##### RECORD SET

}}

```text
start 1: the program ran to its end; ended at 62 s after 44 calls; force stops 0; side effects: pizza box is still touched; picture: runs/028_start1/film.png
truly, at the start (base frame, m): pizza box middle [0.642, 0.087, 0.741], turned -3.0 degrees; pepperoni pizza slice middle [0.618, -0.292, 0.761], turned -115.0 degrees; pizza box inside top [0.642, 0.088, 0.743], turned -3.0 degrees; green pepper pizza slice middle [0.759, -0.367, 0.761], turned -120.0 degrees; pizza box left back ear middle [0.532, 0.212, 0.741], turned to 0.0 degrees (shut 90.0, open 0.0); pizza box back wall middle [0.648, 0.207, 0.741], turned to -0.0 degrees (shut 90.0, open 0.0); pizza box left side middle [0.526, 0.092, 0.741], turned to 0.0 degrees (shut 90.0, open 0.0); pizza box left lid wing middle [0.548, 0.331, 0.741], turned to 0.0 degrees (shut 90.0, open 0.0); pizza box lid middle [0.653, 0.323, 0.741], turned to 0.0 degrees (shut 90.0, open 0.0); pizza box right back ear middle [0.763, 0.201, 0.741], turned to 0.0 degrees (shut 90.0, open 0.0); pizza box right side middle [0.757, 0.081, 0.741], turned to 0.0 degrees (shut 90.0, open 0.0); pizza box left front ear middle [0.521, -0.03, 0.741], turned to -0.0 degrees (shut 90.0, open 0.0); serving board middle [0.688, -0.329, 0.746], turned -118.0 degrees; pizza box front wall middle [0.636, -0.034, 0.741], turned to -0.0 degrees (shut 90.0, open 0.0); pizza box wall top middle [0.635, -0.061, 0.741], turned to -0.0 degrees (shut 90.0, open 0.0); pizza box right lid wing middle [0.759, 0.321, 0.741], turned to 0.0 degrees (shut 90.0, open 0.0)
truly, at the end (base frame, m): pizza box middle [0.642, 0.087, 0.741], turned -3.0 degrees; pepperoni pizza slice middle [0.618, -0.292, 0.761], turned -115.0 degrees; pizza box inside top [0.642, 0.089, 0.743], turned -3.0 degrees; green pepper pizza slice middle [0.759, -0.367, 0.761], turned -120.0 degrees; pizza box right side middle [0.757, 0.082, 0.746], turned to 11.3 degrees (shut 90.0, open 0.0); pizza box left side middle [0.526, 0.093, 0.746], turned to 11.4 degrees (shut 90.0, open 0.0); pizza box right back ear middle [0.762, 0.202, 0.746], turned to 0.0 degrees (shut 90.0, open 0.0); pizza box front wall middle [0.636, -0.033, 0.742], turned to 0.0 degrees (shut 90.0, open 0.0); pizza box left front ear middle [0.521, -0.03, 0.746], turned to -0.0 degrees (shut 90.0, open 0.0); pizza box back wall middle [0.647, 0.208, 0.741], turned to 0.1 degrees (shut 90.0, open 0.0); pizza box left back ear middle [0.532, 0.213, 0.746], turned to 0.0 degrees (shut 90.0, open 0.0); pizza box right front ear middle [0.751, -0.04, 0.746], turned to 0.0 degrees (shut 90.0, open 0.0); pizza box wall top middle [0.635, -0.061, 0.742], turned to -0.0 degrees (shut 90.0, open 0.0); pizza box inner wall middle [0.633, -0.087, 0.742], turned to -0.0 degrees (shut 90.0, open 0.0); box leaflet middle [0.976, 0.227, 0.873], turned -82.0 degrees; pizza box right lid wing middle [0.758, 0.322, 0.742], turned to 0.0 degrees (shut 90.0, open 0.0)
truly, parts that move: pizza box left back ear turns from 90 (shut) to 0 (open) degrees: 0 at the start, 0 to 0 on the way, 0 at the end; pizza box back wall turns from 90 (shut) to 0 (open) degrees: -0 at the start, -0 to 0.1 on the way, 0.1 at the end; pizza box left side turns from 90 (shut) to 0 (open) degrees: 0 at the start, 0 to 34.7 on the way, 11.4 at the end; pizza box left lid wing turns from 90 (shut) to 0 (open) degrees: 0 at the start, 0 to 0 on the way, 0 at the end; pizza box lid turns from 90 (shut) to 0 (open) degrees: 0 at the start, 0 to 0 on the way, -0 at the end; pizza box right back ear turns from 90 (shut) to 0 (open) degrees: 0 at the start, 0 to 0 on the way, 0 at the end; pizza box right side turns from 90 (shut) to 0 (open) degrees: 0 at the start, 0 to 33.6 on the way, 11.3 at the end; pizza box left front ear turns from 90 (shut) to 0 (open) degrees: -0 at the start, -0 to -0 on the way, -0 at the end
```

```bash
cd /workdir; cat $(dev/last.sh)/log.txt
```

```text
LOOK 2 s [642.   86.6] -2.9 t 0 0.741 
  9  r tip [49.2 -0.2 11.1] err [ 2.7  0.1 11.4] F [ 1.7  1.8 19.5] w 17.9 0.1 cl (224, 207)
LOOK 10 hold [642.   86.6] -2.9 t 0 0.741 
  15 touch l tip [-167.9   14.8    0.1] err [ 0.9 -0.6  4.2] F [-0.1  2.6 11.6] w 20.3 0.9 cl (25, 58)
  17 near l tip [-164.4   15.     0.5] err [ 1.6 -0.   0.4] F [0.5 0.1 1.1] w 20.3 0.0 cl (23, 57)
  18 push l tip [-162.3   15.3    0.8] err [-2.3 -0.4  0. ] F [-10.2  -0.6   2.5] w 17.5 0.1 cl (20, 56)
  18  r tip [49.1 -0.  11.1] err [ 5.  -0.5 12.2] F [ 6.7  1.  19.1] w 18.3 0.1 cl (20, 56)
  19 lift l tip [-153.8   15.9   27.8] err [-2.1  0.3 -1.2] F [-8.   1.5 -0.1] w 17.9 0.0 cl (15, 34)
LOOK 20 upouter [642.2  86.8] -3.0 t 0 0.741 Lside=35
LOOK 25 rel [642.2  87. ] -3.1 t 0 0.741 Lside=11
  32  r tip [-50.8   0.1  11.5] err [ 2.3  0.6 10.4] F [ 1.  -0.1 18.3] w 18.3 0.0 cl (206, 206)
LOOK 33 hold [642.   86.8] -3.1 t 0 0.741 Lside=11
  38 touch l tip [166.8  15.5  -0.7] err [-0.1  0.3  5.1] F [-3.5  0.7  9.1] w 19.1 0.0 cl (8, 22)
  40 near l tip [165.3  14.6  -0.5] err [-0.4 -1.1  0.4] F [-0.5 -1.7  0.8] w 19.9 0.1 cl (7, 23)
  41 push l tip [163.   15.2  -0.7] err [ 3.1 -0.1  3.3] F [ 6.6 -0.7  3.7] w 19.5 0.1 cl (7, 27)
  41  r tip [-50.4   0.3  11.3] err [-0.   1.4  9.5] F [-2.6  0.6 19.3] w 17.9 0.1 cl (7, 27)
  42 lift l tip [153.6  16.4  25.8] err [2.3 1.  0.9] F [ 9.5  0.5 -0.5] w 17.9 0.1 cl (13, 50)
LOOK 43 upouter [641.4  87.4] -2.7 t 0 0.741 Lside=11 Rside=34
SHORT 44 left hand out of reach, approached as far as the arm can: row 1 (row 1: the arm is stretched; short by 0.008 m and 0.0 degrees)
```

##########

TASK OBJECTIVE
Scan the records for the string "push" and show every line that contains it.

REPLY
  18 push l tip [-162.3   15.3    0.8] err [-2.3 -0.4  0. ] F [-10.2  -0.6   2.5] w 17.5 0.1 cl (20, 56)
  41 push l tip [163.   15.2  -0.7] err [ 3.1 -0.1  3.3] F [ 6.6 -0.7  3.7] w 19.5 0.1 cl (7, 27)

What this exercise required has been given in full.